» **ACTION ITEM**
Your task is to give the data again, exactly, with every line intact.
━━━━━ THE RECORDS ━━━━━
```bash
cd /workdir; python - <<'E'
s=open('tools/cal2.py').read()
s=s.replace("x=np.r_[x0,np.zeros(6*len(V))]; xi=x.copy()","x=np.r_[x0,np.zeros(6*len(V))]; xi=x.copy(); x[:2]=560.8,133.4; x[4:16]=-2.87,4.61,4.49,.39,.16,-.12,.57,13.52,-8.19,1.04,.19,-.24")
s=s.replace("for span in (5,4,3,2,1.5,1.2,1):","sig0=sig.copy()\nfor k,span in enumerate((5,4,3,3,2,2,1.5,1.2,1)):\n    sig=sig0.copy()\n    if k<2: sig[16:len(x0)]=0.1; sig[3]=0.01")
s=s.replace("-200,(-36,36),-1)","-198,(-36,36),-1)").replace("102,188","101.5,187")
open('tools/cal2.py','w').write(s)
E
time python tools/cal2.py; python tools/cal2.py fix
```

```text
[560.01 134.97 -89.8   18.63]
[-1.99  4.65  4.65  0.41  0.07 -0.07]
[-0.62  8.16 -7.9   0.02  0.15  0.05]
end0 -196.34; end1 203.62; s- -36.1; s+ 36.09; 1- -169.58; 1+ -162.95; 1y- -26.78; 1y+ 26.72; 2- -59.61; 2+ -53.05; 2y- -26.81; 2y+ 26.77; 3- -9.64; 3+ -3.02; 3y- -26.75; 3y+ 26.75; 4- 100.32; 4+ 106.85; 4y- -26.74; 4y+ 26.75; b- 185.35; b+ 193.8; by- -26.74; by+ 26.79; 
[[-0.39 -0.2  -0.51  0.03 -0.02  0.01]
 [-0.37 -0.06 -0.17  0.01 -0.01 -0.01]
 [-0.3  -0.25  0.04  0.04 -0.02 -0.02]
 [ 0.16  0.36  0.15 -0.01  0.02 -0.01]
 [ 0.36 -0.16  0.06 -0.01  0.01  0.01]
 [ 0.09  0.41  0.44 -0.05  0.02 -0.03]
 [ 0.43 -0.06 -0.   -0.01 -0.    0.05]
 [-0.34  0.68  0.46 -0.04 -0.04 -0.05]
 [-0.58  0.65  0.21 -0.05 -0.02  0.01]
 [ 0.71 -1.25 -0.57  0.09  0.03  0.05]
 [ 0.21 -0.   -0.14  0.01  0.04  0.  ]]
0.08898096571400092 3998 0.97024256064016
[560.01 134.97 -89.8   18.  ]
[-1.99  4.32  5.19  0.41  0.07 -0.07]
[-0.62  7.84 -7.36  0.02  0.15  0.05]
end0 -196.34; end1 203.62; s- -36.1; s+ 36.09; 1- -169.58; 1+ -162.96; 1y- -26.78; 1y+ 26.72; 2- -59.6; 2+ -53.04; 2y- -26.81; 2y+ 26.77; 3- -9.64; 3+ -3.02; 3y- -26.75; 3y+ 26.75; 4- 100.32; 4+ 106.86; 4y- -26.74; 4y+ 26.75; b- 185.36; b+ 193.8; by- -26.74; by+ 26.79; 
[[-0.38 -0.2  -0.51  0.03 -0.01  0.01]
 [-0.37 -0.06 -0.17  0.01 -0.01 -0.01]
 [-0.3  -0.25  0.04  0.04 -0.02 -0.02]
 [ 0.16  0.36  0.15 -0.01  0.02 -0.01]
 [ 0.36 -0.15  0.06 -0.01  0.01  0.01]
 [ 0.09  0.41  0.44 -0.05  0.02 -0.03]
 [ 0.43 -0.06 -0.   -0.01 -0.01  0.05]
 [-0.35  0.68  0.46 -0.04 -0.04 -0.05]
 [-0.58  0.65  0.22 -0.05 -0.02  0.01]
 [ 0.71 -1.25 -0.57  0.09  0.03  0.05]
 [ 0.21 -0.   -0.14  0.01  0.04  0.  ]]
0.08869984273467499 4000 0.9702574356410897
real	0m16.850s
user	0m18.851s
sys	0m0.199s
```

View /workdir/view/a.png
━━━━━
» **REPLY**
```bash
cd /workdir; python - <<'E'
s=open('tools/cal2.py').read()
s=s.replace("x=np.r_[x0,np.zeros(6*len(V))]; xi=x.copy()","x=np.r_[x0,np.zeros(6*len(V))]; xi=x.copy(); x[:2]=560.8,133.4; x[4:16]=-2.87,4.61,4.49,.39,.16,-.12,.57,13.52,-8.19,1.04,.19,-.24")
s=s.replace("for span in (5,4,3,2,1.5,1.2,1):","sig0=sig.copy()\nfor k,span in enumerate((5,4,3,3,2,2,1.5,1.2,1)):\n    sig=sig0.copy()\n    if k<2: sig[16:len(x0)]=0.1; sig[3]=0.01")
s=s.replace("-200,(-36,36),-1)","-198,(-36,36),-1)").replace("102,188","101.5,187")
open('tools/cal2.py','w').write(s)
E
time python tools/cal2.py; python tools/cal2.py fix
```

```text
[560.01 134.97 -89.8   18.63]
[-1.99  4.65  4.65  0.41  0.07 -0.07]
[-0.62  8.16 -7.9   0.02  0.15  0.05]
end0 -196.34; end1 203.62; s- -36.1; s+ 36.09; 1- -169.58; 1+ -162.95; 1y- -26.78; 1y+ 26.72; 2- -59.61; 2+ -53.05; 2y- -26.81; 2y+ 26.77; 3- -9.64; 3+ -3.02; 3y- -26.75; 3y+ 26.75; 4- 100.32; 4+ 106.85; 4y- -26.74; 4y+ 26.75; b- 185.35; b+ 193.8; by- -26.74; by+ 26.79; 
[[-0.39 -0.2  -0.51  0.03 -0.02  0.01]
 [-0.37 -0.06 -0.17  0.01 -0.01 -0.01]
 [-0.3  -0.25  0.04  0.04 -0.02 -0.02]
 [ 0.16  0.36  0.15 -0.01  0.02 -0.01]
 [ 0.36 -0.16  0.06 -0.01  0.01  0.01]
 [ 0.09  0.41  0.44 -0.05  0.02 -0.03]
 [ 0.43 -0.06 -0.   -0.01 -0.    0.05]
 [-0.34  0.68  0.46 -0.04 -0.04 -0.05]
 [-0.58  0.65  0.21 -0.05 -0.02  0.01]
 [ 0.71 -1.25 -0.57  0.09  0.03  0.05]
 [ 0.21 -0.   -0.14  0.01  0.04  0.  ]]
0.08898096571400092 3998 0.97024256064016
[560.01 134.97 -89.8   18.  ]
[-1.99  4.32  5.19  0.41  0.07 -0.07]
[-0.62  7.84 -7.36  0.02  0.15  0.05]
end0 -196.34; end1 203.62; s- -36.1; s+ 36.09; 1- -169.58; 1+ -162.96; 1y- -26.78; 1y+ 26.72; 2- -59.6; 2+ -53.04; 2y- -26.81; 2y+ 26.77; 3- -9.64; 3+ -3.02; 3y- -26.75; 3y+ 26.75; 4- 100.32; 4+ 106.86; 4y- -26.74; 4y+ 26.75; b- 185.36; b+ 193.8; by- -26.74; by+ 26.79; 
[[-0.38 -0.2  -0.51  0.03 -0.01  0.01]
 [-0.37 -0.06 -0.17  0.01 -0.01 -0.01]
 [-0.3  -0.25  0.04  0.04 -0.02 -0.02]
 [ 0.16  0.36  0.15 -0.01  0.02 -0.01]
 [ 0.36 -0.15  0.06 -0.01  0.01  0.01]
 [ 0.09  0.41  0.44 -0.05  0.02 -0.03]
 [ 0.43 -0.06 -0.   -0.01 -0.01  0.05]
 [-0.35  0.68  0.46 -0.04 -0.04 -0.05]
 [-0.58  0.65  0.22 -0.05 -0.02  0.01]
 [ 0.71 -1.25 -0.57  0.09  0.03  0.05]
 [ 0.21 -0.   -0.14  0.01  0.04  0.  ]]
0.08869984273467499 4000 0.9702574356410897
real	0m16.850s
user	0m18.851s
sys	0m0.199s
```

View /workdir/view/a.png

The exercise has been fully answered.